Если бы не форменная одежда медсестер, я бы решил, что нахожусь в частном доме, а не в больнице: моя комната имела какой-то неповторимый облик и своей чистотой и привлекательностью не напоминала ни одну из больничных палат, встречавшихся в моей жизни. Не похоже было, что фаянсовая посуда, стаканы, тарелки, приборы и инструменты, которые приносили сестры, часто используются, и еда была слишком хороша для больницы. Легкий ветер, залетавший в открытое окно, шевелил занавеску, и когда утром дневная сестра удобно сажала меня в постели, подложив за спину подушки, из окна мне были видны зеленые верхушки деревьев и голубое небо, и целый день, с первых проблесков света до темноты, где-то совсем рядом, за окном, громко пели птицы.
Я не мог есть самостоятельно, без помощи дневной сестры. Она мелко нарезала мне пищу в тарелке и кормила меня ложкой, брила и умывала, купала и вообще делала все, что должна была делать, со свойственными ее профессии уверенностью и ловкостью, энергично и со знанием дела.
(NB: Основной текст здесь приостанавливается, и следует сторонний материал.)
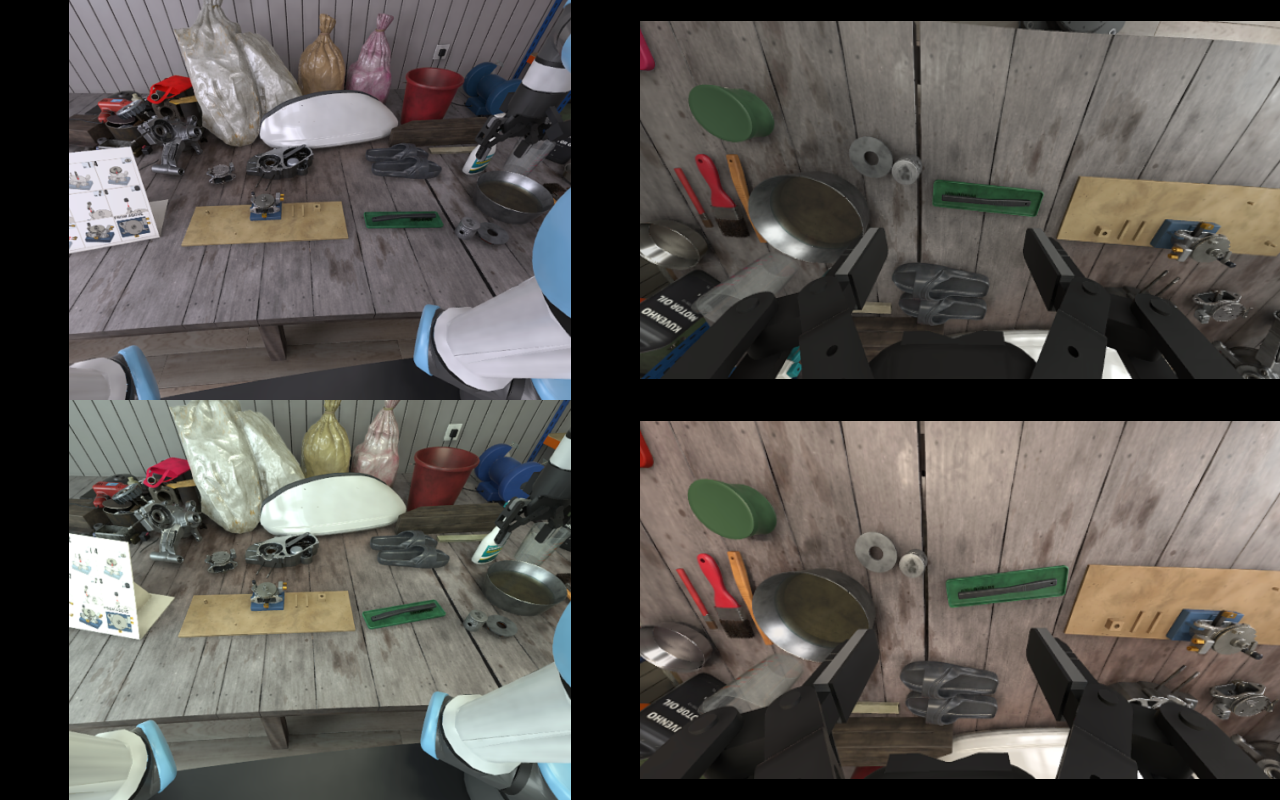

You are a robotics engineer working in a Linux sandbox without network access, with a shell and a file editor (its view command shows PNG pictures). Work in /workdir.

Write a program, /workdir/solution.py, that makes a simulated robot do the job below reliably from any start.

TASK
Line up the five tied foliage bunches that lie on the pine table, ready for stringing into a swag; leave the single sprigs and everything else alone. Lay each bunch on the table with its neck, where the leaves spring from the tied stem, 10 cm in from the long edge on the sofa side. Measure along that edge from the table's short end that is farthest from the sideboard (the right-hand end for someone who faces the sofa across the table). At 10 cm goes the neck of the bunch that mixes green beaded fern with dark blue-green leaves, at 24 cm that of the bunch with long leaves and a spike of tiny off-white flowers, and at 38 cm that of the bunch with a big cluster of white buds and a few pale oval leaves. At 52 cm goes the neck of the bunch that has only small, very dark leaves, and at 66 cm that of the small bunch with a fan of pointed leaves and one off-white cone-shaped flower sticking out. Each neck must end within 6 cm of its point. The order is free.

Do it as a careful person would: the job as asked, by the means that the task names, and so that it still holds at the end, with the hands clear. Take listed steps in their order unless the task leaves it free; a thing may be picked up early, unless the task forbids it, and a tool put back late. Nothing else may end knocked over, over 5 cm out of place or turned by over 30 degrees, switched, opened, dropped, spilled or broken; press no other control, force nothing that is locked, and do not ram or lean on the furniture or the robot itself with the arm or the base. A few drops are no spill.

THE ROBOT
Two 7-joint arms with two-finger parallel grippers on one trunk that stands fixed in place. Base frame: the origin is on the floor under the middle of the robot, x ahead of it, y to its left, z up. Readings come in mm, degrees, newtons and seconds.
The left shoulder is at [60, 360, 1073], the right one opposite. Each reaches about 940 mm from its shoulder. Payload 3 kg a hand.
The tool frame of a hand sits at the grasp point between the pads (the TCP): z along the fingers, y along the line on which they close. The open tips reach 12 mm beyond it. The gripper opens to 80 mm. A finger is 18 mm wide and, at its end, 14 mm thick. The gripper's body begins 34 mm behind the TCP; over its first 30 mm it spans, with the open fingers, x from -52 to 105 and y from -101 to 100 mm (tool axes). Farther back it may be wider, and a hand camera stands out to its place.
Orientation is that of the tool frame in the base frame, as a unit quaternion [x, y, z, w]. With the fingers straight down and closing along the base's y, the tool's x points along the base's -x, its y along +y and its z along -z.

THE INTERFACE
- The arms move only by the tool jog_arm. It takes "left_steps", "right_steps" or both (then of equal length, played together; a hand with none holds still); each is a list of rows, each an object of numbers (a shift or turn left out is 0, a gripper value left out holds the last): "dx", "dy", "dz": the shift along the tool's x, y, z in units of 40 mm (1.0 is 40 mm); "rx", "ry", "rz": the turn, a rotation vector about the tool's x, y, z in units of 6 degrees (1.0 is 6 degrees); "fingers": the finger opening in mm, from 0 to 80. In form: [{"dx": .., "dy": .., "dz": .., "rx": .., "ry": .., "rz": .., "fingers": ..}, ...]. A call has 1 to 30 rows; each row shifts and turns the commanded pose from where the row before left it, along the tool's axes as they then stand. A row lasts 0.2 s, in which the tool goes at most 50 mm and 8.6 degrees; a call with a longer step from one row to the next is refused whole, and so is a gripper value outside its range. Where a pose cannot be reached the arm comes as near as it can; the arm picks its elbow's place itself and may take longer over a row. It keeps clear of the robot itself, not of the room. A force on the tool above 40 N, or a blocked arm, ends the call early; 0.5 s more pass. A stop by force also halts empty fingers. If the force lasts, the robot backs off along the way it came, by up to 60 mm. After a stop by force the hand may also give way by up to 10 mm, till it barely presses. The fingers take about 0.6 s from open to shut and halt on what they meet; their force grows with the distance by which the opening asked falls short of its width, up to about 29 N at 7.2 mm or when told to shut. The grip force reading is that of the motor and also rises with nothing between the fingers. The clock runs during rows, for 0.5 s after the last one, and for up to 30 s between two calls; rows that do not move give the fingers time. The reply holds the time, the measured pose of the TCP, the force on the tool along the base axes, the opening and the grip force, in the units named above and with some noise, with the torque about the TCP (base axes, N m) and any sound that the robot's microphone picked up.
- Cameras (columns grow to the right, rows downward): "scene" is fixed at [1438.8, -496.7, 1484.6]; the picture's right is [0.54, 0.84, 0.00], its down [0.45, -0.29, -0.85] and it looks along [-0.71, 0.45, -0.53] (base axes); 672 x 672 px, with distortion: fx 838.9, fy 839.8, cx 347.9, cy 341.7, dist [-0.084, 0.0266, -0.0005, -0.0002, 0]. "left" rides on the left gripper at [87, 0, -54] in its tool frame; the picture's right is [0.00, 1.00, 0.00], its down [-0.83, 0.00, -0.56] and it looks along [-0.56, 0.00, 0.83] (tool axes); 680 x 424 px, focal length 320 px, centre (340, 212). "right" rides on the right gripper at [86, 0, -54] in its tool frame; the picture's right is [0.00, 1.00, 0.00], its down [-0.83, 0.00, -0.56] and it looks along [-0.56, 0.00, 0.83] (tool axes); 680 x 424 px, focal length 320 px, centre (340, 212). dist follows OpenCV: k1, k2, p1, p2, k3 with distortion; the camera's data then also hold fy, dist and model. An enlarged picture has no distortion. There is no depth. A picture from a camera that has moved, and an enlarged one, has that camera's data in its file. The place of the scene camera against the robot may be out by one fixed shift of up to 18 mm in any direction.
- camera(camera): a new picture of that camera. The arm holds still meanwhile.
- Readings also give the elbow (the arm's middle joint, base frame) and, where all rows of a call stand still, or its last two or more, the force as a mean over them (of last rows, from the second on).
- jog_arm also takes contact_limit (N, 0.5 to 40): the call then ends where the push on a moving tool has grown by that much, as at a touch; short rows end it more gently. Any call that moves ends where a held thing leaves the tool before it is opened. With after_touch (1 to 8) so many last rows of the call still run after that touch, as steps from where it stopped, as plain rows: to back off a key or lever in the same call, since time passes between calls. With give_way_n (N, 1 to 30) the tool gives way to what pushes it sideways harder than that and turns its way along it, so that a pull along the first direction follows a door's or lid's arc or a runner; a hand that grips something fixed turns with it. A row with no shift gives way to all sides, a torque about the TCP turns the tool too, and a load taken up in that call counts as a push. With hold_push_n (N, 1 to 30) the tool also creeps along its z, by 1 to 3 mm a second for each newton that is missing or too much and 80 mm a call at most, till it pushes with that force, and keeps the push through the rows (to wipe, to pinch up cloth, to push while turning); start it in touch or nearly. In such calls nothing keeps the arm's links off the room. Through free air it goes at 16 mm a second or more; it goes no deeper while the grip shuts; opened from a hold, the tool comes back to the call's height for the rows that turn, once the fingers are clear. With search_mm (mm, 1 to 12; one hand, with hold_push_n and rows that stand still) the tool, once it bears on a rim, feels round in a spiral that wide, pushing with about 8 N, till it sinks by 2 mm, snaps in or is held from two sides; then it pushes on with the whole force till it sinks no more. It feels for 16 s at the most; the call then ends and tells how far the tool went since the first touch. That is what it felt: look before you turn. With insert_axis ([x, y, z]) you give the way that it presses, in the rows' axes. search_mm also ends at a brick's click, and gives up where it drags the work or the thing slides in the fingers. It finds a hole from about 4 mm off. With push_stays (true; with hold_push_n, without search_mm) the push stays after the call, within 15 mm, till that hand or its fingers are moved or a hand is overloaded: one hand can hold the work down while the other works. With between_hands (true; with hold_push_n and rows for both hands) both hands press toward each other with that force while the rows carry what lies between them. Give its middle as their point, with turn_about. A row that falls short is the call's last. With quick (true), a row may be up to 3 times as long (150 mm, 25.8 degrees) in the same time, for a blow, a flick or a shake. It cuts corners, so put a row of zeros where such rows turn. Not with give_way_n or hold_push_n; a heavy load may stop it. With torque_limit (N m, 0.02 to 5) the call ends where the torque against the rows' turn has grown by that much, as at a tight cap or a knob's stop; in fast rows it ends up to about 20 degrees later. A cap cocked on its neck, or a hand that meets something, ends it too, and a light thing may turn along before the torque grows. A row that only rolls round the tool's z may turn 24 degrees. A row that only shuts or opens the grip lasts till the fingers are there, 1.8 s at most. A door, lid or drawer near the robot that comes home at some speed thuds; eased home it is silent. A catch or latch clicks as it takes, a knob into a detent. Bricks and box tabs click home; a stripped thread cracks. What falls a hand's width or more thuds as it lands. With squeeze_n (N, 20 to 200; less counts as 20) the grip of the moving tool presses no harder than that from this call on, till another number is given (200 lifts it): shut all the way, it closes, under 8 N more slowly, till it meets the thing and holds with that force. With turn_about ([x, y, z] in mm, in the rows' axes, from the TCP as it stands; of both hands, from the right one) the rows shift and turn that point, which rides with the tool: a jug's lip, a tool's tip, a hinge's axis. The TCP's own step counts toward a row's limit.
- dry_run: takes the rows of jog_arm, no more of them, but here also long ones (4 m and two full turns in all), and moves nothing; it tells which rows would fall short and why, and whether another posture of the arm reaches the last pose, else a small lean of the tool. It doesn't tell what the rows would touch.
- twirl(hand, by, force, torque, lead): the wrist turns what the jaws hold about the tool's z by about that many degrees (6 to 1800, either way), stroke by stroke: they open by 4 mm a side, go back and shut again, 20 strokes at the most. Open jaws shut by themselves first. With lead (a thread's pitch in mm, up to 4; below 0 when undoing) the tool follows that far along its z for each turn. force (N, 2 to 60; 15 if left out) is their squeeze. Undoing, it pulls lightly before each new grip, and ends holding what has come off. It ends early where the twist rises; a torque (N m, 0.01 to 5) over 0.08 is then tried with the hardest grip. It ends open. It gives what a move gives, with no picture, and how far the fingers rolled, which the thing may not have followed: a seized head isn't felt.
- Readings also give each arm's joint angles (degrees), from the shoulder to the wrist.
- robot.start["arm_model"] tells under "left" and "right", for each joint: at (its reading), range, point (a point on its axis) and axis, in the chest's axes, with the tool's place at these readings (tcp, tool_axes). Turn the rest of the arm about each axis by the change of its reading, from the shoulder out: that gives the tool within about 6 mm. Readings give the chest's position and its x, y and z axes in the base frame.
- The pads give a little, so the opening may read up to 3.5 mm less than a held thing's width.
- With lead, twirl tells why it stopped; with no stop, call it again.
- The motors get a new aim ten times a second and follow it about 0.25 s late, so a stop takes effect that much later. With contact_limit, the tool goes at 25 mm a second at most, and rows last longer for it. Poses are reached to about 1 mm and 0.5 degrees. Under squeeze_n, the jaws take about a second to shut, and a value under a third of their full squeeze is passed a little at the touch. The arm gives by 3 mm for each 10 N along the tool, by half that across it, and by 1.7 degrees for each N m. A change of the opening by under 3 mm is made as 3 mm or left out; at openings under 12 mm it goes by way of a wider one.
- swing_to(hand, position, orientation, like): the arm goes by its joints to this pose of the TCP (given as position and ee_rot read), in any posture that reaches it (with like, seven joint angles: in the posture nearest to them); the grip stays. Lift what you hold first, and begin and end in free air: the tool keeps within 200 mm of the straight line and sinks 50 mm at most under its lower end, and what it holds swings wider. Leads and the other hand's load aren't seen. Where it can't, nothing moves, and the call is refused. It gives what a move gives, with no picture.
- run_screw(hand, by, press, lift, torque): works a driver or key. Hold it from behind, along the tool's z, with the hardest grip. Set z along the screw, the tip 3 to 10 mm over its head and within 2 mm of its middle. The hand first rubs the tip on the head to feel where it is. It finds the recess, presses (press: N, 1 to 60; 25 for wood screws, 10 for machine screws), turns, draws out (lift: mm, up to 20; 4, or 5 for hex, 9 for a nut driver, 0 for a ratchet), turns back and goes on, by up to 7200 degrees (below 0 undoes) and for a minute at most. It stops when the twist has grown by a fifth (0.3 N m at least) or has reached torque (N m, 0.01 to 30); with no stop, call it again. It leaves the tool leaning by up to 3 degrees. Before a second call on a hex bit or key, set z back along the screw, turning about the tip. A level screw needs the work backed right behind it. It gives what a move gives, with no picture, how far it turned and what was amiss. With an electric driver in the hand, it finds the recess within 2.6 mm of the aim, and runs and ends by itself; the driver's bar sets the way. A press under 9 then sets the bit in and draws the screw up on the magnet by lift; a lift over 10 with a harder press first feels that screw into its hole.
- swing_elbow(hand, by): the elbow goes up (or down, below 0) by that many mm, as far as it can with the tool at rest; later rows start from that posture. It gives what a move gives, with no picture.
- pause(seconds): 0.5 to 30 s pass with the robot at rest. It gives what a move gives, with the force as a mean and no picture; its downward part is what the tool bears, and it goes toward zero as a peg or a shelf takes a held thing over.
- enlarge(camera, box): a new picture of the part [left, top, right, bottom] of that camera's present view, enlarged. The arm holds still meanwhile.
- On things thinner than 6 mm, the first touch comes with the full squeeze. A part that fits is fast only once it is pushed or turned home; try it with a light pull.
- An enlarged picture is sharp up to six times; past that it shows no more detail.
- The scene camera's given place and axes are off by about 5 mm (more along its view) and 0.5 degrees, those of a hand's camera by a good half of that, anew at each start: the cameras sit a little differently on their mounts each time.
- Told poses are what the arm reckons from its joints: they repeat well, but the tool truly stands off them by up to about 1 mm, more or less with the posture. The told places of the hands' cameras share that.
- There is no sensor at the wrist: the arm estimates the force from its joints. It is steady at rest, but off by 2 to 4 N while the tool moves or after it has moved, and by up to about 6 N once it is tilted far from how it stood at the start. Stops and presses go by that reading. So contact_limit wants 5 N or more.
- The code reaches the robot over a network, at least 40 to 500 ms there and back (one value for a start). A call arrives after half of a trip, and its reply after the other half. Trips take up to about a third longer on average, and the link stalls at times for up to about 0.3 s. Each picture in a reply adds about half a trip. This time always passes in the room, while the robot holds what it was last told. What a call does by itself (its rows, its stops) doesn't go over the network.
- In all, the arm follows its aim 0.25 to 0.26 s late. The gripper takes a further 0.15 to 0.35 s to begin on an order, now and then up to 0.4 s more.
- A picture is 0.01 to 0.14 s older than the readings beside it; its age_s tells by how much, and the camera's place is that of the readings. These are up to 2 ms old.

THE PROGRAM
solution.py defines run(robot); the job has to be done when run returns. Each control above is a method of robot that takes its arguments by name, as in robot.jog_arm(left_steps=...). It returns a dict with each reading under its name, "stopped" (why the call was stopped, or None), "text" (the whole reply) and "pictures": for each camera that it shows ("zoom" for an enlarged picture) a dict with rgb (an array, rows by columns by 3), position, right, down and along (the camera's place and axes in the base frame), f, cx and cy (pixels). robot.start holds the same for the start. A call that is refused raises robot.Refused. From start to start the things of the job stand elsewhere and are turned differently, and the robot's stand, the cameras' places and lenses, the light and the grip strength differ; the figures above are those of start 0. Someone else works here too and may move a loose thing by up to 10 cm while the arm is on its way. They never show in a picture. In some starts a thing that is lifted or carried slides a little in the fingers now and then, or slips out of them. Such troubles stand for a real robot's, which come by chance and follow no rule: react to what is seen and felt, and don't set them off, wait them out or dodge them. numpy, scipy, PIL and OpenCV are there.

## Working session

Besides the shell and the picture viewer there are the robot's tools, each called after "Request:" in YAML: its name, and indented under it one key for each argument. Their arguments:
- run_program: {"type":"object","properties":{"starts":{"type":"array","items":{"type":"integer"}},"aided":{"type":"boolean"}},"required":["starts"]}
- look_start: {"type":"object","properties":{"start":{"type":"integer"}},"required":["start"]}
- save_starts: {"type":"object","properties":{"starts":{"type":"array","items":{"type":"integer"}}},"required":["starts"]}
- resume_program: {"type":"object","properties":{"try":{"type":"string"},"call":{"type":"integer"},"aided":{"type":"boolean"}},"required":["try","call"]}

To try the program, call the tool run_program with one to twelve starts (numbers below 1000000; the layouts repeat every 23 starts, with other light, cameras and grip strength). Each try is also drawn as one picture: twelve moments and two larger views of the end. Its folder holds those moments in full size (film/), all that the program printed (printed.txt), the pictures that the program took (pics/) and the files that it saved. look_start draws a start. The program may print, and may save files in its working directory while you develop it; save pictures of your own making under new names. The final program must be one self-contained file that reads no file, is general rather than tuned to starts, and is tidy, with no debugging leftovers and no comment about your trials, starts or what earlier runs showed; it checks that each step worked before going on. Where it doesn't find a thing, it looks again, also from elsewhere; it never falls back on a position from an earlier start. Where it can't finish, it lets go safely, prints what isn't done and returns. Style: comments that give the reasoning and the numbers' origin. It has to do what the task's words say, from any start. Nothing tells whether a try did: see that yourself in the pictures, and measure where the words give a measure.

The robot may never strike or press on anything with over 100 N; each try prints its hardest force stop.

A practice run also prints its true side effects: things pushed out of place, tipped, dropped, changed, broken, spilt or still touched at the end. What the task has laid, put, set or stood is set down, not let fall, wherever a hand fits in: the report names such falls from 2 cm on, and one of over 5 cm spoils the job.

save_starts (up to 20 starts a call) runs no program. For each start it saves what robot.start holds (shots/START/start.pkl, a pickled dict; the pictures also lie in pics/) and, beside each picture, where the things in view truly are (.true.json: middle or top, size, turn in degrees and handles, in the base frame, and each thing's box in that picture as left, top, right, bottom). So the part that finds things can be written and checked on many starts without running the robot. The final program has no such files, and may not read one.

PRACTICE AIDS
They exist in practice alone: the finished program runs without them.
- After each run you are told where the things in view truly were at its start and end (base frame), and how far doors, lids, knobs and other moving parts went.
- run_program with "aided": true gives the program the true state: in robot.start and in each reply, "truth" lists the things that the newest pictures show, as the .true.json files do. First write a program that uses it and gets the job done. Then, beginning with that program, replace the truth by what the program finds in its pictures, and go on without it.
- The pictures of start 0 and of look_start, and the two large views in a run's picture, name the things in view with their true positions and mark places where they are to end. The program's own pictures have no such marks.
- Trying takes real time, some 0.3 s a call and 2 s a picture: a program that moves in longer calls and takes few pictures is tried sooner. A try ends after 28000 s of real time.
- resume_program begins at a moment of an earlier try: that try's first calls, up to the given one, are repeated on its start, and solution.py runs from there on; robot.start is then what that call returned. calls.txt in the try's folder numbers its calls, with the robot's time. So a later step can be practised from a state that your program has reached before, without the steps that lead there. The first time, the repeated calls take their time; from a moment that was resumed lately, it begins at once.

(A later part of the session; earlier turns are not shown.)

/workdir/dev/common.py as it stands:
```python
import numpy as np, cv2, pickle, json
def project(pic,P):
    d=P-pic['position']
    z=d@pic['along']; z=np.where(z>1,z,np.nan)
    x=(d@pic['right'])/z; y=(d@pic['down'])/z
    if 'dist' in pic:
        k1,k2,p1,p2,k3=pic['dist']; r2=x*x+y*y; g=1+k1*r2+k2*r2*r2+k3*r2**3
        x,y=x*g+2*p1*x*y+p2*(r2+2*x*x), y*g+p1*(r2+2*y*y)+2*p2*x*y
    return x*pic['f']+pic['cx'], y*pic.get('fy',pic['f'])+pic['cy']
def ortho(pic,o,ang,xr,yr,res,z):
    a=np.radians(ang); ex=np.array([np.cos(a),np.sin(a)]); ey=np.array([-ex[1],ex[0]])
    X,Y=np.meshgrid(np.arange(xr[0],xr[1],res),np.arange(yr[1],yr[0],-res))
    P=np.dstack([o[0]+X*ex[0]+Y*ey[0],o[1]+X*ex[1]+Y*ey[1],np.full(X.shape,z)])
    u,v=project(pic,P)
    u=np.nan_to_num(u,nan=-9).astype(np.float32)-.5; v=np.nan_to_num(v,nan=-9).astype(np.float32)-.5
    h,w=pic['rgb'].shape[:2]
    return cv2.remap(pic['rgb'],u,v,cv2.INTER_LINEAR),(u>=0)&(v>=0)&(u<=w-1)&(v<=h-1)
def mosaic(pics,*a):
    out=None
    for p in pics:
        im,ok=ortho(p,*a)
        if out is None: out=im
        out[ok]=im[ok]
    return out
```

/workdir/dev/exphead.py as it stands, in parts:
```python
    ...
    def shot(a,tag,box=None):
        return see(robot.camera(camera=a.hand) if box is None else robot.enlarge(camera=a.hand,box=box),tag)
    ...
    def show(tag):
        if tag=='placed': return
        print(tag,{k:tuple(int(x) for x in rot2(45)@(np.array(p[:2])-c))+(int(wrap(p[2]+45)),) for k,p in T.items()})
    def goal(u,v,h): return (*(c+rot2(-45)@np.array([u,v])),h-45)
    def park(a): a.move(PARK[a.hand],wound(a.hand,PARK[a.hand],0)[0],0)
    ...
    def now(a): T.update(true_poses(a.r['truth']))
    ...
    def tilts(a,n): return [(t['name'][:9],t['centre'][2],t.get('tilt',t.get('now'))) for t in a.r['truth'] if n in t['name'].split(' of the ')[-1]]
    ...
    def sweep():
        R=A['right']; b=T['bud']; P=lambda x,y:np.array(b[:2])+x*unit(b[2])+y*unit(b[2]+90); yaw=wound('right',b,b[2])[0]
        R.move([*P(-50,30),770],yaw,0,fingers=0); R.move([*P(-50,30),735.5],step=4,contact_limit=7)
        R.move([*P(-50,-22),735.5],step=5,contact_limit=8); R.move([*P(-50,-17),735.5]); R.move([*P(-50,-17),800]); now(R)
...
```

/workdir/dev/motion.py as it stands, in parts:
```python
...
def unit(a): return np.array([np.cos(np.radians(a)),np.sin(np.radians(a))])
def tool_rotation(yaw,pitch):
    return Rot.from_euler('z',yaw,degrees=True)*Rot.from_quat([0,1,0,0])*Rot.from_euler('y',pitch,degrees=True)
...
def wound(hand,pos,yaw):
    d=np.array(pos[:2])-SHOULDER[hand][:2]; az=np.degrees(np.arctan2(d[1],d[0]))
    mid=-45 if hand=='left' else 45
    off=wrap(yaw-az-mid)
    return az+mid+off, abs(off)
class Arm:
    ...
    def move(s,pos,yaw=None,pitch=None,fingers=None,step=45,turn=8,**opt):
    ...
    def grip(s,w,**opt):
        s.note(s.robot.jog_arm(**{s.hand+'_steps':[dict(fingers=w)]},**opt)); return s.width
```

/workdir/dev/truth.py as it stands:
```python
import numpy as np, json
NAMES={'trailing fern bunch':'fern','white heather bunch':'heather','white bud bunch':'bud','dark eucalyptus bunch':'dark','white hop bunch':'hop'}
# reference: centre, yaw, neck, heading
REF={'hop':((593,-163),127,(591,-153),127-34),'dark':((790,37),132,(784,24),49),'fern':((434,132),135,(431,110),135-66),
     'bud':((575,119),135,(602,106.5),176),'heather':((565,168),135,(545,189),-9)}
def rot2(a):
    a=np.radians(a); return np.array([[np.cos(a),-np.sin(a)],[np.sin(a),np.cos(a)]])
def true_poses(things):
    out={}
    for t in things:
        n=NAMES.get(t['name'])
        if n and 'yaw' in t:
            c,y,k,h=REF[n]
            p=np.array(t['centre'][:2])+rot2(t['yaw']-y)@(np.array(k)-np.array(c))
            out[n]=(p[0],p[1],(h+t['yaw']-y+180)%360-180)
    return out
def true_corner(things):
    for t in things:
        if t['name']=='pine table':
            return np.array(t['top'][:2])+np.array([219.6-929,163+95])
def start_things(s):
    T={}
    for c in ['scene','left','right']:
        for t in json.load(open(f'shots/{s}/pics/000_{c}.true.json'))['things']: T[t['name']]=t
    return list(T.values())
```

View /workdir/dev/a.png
Не раз сталкиваясь в жизни с медсестрами, я не рассчитывал, что они легко и сполна удовлетворят мое любопытство, но в то утро все же спросил дневную сестру, где я, и понятное дело, услышал в ответ шутливое и лаконичное: "В постели!". Думаю, что между всеми медсестрами мира существует своего рода договор о том, что самое элементарное проявление интеллекта у пациента мешает им выполнять их задачу или же наносит ущерб их врачебному авторитету. Однако я сделал еще одну попытку и спросил, как ее зовут.
- Это не имеет значения, - сказала она. - Зовите меня просто Дневная Сестра.
Тем не менее такой ответ дал мне пищу для размышлений. Она говорила на очень хорошем английском языке, но с легким немецким акцентом. Это помогло мне перебросить мост на далекую скрывающуюся в тумане противоположную сторону расщелины.